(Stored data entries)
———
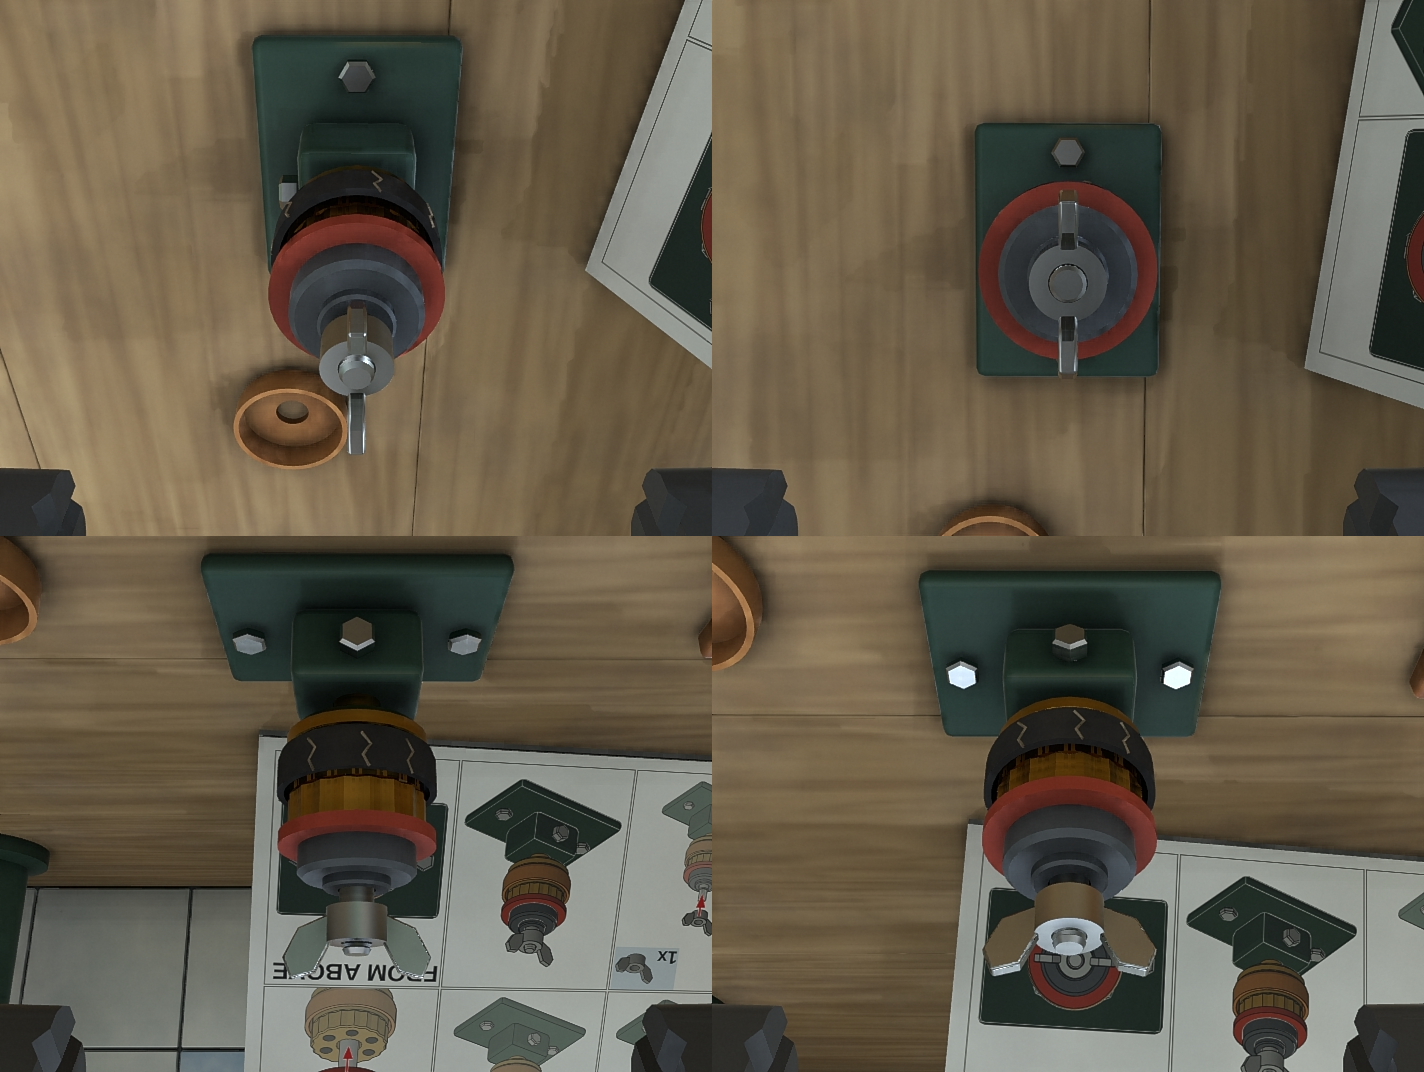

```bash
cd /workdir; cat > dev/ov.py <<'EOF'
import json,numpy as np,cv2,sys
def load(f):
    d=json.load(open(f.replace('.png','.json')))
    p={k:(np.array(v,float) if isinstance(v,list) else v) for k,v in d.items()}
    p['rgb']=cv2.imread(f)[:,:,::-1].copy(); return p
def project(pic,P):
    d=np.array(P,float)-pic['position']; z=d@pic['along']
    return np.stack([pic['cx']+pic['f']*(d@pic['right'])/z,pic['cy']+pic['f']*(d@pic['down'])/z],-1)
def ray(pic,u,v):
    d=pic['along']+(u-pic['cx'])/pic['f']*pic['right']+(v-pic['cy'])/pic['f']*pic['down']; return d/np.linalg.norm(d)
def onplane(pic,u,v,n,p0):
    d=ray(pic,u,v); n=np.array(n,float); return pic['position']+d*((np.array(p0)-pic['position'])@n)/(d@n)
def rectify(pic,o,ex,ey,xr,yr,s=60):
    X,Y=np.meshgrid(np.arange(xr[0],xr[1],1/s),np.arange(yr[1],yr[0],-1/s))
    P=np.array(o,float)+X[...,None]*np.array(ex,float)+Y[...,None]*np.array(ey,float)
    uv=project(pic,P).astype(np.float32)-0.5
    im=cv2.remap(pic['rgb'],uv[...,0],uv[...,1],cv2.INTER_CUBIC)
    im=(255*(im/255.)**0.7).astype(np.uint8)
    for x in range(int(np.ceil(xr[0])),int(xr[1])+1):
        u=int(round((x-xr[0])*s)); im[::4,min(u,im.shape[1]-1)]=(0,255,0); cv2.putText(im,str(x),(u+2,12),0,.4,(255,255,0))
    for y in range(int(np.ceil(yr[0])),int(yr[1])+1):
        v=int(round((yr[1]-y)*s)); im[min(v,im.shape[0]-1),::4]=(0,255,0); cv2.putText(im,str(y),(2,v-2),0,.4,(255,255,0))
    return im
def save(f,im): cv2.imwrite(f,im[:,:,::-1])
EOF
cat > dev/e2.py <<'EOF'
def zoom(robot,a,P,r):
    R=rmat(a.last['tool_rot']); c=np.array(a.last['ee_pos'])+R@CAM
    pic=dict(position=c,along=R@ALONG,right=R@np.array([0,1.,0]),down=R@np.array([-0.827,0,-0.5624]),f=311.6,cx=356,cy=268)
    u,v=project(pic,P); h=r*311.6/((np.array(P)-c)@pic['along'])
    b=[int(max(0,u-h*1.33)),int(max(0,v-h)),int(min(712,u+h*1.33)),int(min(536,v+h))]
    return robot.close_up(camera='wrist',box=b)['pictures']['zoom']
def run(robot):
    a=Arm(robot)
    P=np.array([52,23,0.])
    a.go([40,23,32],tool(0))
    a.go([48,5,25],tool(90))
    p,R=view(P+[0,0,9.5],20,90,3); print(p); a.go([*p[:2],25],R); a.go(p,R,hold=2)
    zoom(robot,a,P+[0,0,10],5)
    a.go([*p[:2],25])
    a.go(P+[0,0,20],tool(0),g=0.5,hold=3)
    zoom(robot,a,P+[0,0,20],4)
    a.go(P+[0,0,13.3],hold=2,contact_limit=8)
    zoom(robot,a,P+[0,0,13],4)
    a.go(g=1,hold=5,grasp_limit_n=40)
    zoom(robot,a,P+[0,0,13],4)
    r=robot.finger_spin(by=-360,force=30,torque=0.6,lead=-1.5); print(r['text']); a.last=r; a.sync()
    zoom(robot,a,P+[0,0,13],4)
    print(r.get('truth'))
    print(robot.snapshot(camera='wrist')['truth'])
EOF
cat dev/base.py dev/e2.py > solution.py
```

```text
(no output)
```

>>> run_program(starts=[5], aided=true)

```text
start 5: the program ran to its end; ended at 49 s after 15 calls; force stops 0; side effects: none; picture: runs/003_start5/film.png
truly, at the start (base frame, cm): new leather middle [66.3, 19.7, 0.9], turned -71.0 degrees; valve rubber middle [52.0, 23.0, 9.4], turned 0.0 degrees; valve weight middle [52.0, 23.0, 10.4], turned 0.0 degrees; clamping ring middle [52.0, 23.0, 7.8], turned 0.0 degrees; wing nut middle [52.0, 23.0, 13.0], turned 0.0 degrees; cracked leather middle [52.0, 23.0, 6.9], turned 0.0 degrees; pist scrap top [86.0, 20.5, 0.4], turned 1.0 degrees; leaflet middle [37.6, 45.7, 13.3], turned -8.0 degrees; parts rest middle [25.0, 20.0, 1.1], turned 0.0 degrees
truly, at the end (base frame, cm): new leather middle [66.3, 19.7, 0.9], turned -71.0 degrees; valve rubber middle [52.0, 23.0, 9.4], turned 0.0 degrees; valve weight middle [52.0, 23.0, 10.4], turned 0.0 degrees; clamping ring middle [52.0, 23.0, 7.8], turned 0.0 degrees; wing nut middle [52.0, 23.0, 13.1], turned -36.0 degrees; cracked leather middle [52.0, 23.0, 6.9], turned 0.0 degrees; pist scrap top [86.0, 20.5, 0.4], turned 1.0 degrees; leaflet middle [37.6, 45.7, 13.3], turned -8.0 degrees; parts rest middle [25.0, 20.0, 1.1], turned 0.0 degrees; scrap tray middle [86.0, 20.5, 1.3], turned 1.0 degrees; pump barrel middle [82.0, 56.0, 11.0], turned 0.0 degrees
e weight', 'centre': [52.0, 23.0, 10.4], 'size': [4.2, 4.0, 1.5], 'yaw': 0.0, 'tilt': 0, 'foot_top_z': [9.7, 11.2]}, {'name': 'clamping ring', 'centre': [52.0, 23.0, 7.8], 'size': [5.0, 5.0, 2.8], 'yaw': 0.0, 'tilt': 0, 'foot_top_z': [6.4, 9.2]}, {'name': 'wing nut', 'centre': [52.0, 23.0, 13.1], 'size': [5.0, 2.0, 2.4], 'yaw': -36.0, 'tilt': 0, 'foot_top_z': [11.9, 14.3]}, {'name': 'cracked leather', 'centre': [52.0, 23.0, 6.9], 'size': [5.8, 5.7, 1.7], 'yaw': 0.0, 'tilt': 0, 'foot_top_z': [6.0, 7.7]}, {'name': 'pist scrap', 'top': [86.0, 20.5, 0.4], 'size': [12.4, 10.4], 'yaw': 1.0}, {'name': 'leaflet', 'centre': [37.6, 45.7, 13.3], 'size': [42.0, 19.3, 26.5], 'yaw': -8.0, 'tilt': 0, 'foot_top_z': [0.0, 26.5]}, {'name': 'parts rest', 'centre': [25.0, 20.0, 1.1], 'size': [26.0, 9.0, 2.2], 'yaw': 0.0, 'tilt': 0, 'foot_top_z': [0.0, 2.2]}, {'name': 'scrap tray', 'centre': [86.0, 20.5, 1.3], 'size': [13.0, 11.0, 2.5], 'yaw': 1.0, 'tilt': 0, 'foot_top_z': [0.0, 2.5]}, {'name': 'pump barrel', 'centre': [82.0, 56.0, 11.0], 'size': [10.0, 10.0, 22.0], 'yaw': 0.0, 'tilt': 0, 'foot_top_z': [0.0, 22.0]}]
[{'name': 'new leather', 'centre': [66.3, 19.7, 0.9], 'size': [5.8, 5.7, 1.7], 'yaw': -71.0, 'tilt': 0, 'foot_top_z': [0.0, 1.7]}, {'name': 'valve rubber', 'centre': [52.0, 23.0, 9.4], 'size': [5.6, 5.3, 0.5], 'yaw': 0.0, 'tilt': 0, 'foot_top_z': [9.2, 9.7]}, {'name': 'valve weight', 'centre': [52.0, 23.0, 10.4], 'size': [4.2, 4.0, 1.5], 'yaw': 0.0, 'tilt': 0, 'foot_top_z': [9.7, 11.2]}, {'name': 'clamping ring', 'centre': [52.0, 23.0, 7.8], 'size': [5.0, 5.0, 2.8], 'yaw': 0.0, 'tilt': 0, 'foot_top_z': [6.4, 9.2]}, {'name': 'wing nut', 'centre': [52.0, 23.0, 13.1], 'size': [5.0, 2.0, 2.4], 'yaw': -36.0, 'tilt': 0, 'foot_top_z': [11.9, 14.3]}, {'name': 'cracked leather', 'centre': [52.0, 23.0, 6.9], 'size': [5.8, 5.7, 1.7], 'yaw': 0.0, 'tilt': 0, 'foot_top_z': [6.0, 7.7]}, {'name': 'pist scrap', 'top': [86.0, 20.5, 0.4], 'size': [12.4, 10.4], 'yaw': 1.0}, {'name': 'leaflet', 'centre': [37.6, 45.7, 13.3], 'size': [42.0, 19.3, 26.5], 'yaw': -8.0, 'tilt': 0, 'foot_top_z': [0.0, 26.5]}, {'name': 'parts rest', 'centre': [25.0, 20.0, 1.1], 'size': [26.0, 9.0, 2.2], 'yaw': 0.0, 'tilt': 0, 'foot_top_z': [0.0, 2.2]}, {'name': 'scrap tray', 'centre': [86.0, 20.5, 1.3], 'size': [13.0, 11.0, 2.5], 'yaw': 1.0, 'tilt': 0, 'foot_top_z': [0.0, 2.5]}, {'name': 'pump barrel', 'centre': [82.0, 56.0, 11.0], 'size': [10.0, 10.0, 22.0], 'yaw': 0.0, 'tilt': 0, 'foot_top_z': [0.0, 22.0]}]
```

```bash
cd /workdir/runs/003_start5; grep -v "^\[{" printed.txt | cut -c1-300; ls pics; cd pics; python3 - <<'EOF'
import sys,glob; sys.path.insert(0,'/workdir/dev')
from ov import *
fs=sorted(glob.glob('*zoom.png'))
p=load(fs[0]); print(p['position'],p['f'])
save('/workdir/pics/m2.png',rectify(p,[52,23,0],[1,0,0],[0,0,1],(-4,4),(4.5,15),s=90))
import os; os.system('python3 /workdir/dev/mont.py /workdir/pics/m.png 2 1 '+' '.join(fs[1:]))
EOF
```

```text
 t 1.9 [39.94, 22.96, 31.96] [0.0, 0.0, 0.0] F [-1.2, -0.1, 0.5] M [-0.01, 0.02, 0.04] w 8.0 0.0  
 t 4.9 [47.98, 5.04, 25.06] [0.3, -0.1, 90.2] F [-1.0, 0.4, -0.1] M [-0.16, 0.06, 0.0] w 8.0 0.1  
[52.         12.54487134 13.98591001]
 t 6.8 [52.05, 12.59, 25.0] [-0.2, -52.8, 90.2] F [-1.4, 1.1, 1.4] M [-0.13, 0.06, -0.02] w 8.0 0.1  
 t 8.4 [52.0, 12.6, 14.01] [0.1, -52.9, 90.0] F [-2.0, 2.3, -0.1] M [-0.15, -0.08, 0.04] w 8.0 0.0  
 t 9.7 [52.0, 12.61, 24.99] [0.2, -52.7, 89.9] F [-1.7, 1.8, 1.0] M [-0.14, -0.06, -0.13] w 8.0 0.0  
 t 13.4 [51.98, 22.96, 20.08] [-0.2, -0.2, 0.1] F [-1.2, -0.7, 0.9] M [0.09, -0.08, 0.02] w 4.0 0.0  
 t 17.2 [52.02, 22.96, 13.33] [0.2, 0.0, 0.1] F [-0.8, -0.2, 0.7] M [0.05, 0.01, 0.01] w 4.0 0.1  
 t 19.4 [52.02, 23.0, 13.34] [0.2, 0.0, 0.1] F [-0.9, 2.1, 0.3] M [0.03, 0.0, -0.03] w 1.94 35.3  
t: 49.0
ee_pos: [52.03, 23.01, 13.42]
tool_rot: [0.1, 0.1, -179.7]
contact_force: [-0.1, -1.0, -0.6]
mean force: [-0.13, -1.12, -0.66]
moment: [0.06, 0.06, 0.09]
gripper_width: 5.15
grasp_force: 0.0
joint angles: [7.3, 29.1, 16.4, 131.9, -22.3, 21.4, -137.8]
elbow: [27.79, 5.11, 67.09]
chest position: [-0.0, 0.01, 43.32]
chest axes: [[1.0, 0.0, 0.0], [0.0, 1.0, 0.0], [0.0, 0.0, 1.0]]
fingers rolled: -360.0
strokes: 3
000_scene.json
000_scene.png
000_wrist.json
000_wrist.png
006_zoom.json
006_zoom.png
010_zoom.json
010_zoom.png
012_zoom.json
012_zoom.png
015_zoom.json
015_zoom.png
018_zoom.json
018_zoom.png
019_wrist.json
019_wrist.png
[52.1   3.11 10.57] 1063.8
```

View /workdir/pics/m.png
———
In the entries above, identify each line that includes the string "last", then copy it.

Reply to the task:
    R=rmat(a.last['tool_rot']); c=np.array(a.last['ee_pos'])+R@CAM
    r=robot.finger_spin(by=-360,force=30,torque=0.6,lead=-1.5); print(r['text']); a.last=r; a.sync()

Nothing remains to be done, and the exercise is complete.